Jain’s bath taps manufacturing firm Supreme, along with many other Indian businesses, has been shaken by New Delhi’s shock decision last November to scrap 86 percent of the cash in circulation. And it wasn’t certain when things will get back to normal as much depends on a revival in consumer spending.


“Demonetisation has developed a psychology among customers to spend only on essential items,” Jain told Reuters from his factory on the outskirts of the Indian capital.

“We expect the cash situation to become normal in a couple of months, but we don’t know when this psychology will change.”

Asia’s third-largest economy is tipped to slow down to a near three-year low in the October-December period, losing the title of the world’s fastest-growing major economy to China.

The median estimate from a Reuters poll showed economists expect economic growth to slip to 6.4 percent in the last quarter, lower than China’s 6.8 percent in the same period and slower than a 7.3 percent annual expansion in the September quarter.

The data is due on Tuesday at 1200 GMT.

TEMPORARY PAIN

Prime Minister Narendra Modi’s currency ban, aimed at fighting tax evasion, corruption and forgery, had caused huge disruption to daily life, leaving farmers, traders and companies - reliant on cash transactions - in disarray.

Chief Economic Adviser Arvind Subramanian last month said the official GDP figures may not fully reflect the “real and significant hardships” experienced by the informal sector, in which an estimated nine out of 10 Indian workers are employed.

But the pain, policymakers promised, will be short-lived.

The Reserve Bank of India (RBI) has called the slowdown a transitory phenomenon and expects a sharp rebound in economic growth in the next fiscal year as cash conditions improve.
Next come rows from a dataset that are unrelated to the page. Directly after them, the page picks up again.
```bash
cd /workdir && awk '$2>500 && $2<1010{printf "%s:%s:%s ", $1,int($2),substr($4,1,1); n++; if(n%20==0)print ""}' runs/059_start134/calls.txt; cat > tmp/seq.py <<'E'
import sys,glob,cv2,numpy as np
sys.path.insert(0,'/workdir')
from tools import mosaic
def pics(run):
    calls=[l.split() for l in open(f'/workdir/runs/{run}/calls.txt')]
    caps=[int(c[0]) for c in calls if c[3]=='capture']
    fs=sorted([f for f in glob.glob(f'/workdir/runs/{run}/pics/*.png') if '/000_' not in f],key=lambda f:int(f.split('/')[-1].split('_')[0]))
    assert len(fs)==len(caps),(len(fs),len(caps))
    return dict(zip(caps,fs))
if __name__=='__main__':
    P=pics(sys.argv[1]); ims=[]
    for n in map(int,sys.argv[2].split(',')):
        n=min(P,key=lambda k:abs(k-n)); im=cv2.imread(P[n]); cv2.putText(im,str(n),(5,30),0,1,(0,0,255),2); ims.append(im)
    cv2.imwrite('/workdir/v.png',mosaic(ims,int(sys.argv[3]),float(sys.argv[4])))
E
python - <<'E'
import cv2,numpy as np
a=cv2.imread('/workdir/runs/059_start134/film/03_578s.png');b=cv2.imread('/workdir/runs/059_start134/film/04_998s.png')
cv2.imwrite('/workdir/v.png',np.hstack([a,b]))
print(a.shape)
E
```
That confidence prompted the central bank to keep interest rates on hold this month and shift its monetary policy stance to “neutral” from “accommodative”, signalling the end of the monetary-easing cycle.

To be sure, the cash situation is improving gradually.

Currency in circulation increased to 7.2 percent of GDP in mid-February from 5.9 percent in early January, the central bank data showed. But it was lower than the 12 percent ratio before the cash crackdown began.

With the cash situation still not back to normal and weak consumer confidence, many economists predict the aftershocks of Modi’s move will linger for months.

FALTERING CONFIDENCE

Consumer confidence has fallen sharply with households uncertain about their income, employment and spending capability, according to RBI’s consumer confidence survey published earlier this month.

In rural India, the situation is no better. Sales of two- wheeler vehicles, a proxy for rural demand, fell for a third straight month in January.

Leading consumer goods firm Dabur India, with exposure to rural India, slashed its revenue growth guidance last month, citing the demonetisation fallout.

Indian companies had hoped for a fiscal stimulus to revive consumer spending, but the federal budget this month belied those hopes.

With factories running nearly 30 percent below capacity, companies were not ready for fresh investments until demand roars back to life.

“We have seen extreme volatility in the market,” Jain said about his company Supreme, whose sales have improved slightly since dropping as much as 50 percent after Modi’s November announcement.

“Once things stabilize ... we will think in terms of expansion. But it would be reasonable to assume that all this will take at least a year.”